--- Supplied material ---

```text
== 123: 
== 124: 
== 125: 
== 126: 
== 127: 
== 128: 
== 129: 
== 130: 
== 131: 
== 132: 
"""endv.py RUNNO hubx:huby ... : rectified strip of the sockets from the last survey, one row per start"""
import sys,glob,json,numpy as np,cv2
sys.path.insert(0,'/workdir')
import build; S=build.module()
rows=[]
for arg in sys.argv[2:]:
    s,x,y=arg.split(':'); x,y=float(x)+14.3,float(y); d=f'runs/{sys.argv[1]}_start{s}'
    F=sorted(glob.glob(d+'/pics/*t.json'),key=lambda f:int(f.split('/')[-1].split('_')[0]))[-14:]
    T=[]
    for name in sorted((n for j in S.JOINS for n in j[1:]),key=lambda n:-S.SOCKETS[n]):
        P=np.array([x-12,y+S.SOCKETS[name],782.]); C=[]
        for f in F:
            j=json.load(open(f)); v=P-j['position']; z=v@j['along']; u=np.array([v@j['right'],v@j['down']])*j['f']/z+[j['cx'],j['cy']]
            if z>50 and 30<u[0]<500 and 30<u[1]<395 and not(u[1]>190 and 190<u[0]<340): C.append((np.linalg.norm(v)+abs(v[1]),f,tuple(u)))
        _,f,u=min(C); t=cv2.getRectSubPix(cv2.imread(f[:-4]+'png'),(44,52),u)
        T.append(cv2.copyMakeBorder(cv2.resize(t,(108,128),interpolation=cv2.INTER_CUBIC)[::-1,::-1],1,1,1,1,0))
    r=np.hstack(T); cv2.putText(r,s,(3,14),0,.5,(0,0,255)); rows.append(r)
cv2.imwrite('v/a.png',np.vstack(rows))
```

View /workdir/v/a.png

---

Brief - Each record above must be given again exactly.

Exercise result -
```text
== 123: 
== 124: 
== 125: 
== 126: 
== 127: 
== 128: 
== 129: 
== 130: 
== 131: 
== 132: 
"""endv.py RUNNO hubx:huby ... : rectified strip of the sockets from the last survey, one row per start"""
import sys,glob,json,numpy as np,cv2
sys.path.insert(0,'/workdir')
import build; S=build.module()
rows=[]
for arg in sys.argv[2:]:
    s,x,y=arg.split(':'); x,y=float(x)+14.3,float(y); d=f'runs/{sys.argv[1]}_start{s}'
    F=sorted(glob.glob(d+'/pics/*t.json'),key=lambda f:int(f.split('/')[-1].split('_')[0]))[-14:]
    T=[]
    for name in sorted((n for j in S.JOINS for n in j[1:]),key=lambda n:-S.SOCKETS[n]):
        P=np.array([x-12,y+S.SOCKETS[name],782.]); C=[]
        for f in F:
            j=json.load(open(f)); v=P-j['position']; z=v@j['along']; u=np.array([v@j['right'],v@j['down']])*j['f']/z+[j['cx'],j['cy']]
            if z>50 and 30<u[0]<500 and 30<u[1]<395 and not(u[1]>190 and 190<u[0]<340): C.append((np.linalg.norm(v)+abs(v[1]),f,tuple(u)))
        _,f,u=min(C); t=cv2.getRectSubPix(cv2.imread(f[:-4]+'png'),(44,52),u)
        T.append(cv2.copyMakeBorder(cv2.resize(t,(108,128),interpolation=cv2.INTER_CUBIC)[::-1,::-1],1,1,1,1,0))
    r=np.hstack(T); cv2.putText(r,s,(3,14),0,.5,(0,0,255)); rows.append(r)
cv2.imwrite('v/a.png',np.vstack(rows))
```

View /workdir/v/a.png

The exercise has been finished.